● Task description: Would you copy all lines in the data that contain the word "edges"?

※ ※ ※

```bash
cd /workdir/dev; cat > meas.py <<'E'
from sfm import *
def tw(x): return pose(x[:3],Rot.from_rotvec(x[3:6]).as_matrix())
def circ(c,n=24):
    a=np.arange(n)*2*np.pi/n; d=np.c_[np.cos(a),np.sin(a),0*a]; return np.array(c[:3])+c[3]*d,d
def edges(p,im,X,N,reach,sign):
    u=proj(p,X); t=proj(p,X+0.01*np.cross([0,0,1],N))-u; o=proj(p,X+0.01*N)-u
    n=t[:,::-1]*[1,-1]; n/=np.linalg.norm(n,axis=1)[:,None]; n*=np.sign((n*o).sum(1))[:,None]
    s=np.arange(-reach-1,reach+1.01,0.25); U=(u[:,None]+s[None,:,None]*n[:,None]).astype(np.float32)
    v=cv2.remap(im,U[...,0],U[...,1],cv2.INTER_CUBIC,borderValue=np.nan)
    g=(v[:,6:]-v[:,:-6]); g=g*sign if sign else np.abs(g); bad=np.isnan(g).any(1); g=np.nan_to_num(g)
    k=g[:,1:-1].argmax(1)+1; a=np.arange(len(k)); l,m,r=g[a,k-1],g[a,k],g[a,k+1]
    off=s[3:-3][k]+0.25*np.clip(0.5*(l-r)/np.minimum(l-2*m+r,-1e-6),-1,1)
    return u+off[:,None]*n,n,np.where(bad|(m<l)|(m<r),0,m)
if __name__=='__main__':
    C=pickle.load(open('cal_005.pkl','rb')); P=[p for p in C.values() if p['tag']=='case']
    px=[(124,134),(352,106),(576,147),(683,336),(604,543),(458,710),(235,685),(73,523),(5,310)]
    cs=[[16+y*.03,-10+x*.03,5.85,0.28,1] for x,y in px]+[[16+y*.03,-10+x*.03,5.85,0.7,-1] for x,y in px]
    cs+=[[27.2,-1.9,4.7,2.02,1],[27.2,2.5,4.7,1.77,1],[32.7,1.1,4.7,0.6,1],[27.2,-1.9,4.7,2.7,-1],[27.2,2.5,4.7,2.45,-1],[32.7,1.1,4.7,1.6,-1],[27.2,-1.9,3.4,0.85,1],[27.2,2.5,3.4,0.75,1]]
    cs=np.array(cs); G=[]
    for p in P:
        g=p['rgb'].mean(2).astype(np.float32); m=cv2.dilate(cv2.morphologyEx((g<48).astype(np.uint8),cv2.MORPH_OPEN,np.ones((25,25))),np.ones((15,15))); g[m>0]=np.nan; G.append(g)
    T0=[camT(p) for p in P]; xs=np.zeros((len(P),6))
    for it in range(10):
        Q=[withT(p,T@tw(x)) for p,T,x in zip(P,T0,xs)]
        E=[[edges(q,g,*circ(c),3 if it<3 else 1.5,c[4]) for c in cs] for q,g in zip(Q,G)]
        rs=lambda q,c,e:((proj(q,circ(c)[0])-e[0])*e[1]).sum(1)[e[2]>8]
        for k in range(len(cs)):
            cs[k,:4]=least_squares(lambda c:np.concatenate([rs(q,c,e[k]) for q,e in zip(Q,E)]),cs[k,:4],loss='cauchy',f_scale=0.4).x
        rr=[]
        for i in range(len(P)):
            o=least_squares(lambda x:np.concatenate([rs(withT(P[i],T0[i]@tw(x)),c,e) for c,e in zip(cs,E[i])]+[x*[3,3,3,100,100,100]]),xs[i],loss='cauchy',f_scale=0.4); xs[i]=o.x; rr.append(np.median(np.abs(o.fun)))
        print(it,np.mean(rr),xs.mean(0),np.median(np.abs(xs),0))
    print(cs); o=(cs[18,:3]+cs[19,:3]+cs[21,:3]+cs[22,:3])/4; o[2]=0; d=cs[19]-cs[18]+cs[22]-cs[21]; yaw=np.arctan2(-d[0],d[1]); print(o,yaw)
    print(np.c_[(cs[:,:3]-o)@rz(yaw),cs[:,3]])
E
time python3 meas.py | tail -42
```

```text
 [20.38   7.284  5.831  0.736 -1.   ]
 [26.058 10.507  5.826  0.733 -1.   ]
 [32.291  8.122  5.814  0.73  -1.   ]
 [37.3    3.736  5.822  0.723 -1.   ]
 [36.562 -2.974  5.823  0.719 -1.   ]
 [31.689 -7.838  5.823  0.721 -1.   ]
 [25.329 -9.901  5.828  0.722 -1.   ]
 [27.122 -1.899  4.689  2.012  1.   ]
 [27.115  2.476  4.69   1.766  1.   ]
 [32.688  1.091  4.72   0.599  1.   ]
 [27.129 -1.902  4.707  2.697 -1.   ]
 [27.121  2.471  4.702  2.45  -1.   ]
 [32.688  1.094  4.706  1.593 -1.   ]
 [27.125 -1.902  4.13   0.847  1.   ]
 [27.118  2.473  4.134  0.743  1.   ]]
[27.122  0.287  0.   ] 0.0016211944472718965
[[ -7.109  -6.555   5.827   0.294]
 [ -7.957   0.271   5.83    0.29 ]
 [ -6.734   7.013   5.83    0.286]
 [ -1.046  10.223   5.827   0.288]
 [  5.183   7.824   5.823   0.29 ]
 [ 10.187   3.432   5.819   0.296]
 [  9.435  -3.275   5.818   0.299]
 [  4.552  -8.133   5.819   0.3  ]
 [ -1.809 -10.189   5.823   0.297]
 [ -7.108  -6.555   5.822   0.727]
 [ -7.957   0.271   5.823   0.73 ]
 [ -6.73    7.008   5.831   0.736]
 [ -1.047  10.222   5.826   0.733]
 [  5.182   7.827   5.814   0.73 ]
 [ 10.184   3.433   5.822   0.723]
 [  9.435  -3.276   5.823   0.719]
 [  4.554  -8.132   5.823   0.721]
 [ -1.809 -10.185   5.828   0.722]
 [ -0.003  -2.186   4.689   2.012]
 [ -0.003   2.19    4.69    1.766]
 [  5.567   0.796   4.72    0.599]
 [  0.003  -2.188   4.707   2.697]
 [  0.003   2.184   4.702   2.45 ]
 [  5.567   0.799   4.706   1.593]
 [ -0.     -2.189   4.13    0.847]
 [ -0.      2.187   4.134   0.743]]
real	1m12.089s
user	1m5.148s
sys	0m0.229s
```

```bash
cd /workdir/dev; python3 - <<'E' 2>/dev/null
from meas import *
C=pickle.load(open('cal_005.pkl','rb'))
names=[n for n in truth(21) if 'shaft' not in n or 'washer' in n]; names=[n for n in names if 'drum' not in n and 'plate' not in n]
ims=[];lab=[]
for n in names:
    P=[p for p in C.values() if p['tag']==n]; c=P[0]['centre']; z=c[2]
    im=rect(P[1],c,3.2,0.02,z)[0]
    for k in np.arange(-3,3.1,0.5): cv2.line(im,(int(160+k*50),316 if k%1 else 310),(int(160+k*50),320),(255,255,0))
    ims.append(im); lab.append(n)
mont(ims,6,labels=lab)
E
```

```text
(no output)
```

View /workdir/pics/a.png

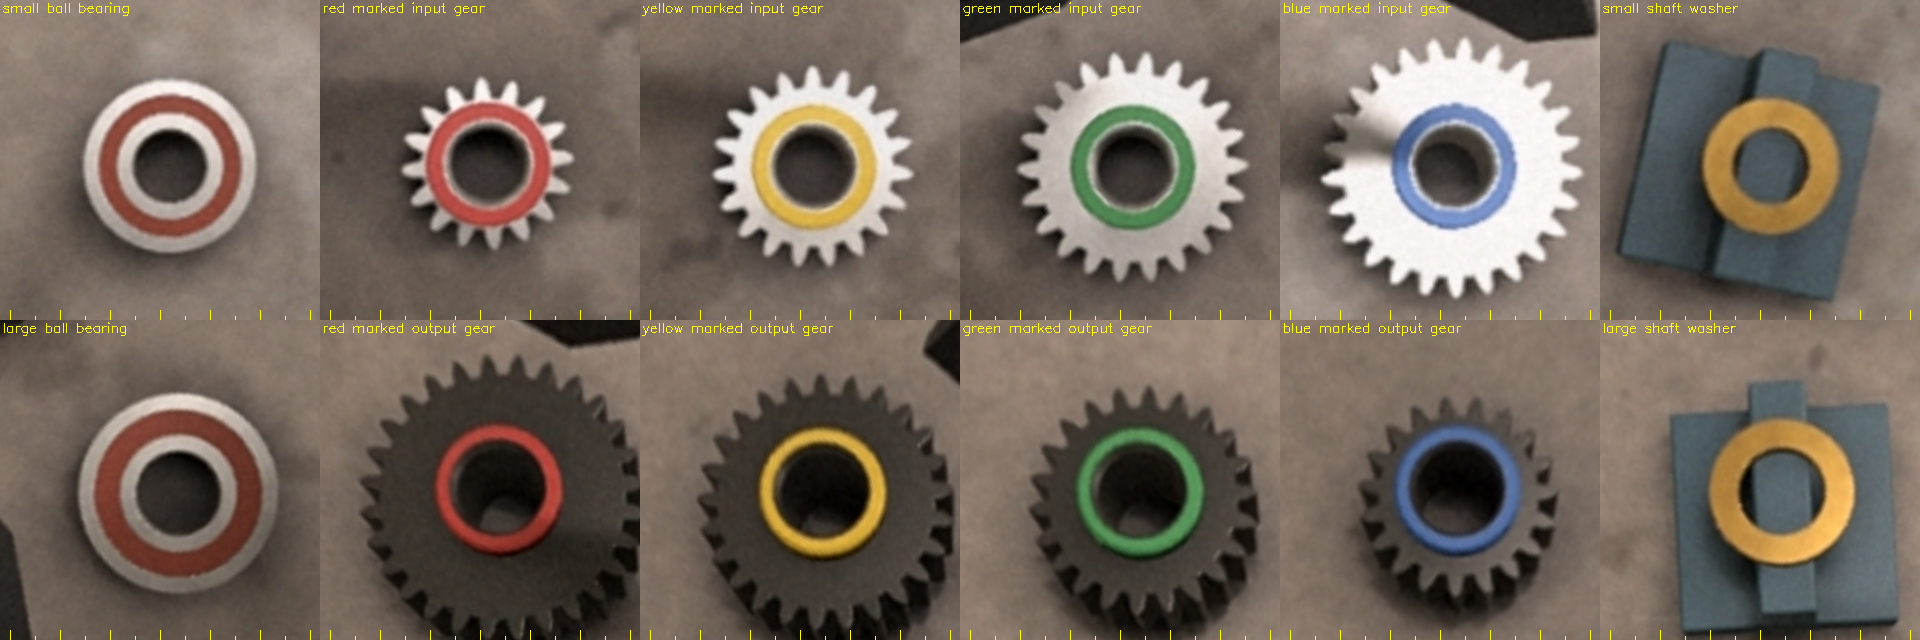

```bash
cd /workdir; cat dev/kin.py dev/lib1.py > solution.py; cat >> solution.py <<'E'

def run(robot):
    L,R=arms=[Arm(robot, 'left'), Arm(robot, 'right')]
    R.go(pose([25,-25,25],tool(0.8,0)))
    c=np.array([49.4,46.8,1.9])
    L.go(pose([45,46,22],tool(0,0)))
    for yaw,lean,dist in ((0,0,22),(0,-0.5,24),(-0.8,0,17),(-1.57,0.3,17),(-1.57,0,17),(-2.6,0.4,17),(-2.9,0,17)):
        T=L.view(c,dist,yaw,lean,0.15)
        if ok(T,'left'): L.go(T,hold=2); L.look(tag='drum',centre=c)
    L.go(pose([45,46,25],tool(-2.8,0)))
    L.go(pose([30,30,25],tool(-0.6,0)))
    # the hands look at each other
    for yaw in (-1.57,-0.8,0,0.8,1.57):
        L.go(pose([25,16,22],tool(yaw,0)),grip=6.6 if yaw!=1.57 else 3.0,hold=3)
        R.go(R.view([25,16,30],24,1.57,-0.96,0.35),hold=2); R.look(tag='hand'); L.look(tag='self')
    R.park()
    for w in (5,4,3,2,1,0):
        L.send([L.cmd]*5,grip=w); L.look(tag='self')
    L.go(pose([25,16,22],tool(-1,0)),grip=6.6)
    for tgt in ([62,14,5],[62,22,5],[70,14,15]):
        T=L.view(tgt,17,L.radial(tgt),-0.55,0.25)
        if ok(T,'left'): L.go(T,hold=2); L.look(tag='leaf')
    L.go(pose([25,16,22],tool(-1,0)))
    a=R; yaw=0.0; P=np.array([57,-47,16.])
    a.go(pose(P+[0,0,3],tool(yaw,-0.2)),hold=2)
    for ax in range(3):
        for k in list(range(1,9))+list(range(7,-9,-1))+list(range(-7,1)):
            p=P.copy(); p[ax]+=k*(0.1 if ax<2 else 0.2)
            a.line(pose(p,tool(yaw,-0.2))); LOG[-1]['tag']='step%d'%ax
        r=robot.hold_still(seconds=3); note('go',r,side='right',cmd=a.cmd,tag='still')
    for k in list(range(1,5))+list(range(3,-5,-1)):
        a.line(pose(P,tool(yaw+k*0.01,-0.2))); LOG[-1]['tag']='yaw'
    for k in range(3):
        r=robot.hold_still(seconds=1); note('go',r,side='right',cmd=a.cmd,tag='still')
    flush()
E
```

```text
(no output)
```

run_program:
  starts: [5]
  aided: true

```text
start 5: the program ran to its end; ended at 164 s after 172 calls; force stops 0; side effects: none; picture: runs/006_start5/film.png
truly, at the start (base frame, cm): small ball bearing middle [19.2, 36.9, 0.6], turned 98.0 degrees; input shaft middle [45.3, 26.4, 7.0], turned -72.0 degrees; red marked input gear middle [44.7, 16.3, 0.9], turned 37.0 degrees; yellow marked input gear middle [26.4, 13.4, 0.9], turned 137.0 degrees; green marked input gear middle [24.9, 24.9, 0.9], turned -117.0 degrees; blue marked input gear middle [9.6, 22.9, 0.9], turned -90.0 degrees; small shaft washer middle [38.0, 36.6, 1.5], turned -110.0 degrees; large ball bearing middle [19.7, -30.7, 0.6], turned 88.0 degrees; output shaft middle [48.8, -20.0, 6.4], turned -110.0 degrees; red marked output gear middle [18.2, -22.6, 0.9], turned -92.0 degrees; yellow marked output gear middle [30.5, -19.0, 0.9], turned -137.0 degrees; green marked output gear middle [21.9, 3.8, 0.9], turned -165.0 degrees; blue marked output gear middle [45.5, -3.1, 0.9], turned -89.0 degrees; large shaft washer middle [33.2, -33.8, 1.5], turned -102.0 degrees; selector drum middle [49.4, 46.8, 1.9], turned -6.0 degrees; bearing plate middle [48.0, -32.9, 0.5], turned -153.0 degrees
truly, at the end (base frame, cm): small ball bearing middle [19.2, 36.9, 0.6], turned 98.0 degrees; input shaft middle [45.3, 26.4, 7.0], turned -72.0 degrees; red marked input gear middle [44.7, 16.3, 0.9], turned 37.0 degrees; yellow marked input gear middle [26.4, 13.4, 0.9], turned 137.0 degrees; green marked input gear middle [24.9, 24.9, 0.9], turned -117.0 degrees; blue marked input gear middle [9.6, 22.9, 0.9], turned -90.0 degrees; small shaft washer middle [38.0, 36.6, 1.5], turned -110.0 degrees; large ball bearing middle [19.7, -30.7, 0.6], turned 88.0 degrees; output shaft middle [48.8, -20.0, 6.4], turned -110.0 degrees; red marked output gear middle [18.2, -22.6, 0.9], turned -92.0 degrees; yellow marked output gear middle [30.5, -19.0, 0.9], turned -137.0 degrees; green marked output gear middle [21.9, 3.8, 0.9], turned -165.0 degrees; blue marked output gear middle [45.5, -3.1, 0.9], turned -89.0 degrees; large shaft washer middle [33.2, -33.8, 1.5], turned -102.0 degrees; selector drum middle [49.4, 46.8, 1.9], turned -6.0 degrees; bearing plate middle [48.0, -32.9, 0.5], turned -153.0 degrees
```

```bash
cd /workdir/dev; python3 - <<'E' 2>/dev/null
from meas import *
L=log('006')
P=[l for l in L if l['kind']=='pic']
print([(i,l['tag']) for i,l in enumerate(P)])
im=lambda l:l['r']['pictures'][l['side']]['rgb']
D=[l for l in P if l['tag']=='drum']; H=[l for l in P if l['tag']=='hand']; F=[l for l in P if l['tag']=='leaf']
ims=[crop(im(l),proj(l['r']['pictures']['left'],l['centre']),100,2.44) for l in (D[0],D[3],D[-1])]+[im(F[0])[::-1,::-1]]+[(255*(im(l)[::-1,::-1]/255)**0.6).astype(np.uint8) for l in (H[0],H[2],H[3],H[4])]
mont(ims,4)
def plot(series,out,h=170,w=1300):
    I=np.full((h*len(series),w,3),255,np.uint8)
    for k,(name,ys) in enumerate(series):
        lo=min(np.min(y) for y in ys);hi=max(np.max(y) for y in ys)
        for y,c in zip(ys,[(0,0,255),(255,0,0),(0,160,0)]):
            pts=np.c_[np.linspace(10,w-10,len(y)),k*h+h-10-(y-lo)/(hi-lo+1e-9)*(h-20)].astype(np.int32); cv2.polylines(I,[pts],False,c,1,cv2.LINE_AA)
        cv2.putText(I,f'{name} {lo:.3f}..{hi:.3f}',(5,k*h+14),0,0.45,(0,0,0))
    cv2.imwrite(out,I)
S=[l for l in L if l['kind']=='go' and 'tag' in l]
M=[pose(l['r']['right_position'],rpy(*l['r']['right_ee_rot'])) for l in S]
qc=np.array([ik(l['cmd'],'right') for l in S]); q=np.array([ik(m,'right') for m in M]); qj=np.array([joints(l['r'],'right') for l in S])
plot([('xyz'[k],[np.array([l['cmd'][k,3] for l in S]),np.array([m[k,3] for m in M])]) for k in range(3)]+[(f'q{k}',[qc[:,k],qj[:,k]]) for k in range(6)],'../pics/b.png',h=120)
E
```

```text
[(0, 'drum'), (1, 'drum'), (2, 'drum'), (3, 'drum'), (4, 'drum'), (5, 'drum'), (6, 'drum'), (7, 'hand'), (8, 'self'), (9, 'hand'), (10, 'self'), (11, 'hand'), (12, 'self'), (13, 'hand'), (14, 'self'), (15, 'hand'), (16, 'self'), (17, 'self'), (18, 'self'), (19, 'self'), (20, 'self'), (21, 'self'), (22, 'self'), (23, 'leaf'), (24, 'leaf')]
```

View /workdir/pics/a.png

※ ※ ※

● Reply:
def edges(p,im,X,N,reach,sign):
        E=[[edges(q,g,*circ(c),3 if it<3 else 1.5,c[4]) for c in cs] for q,g in zip(Q,G)]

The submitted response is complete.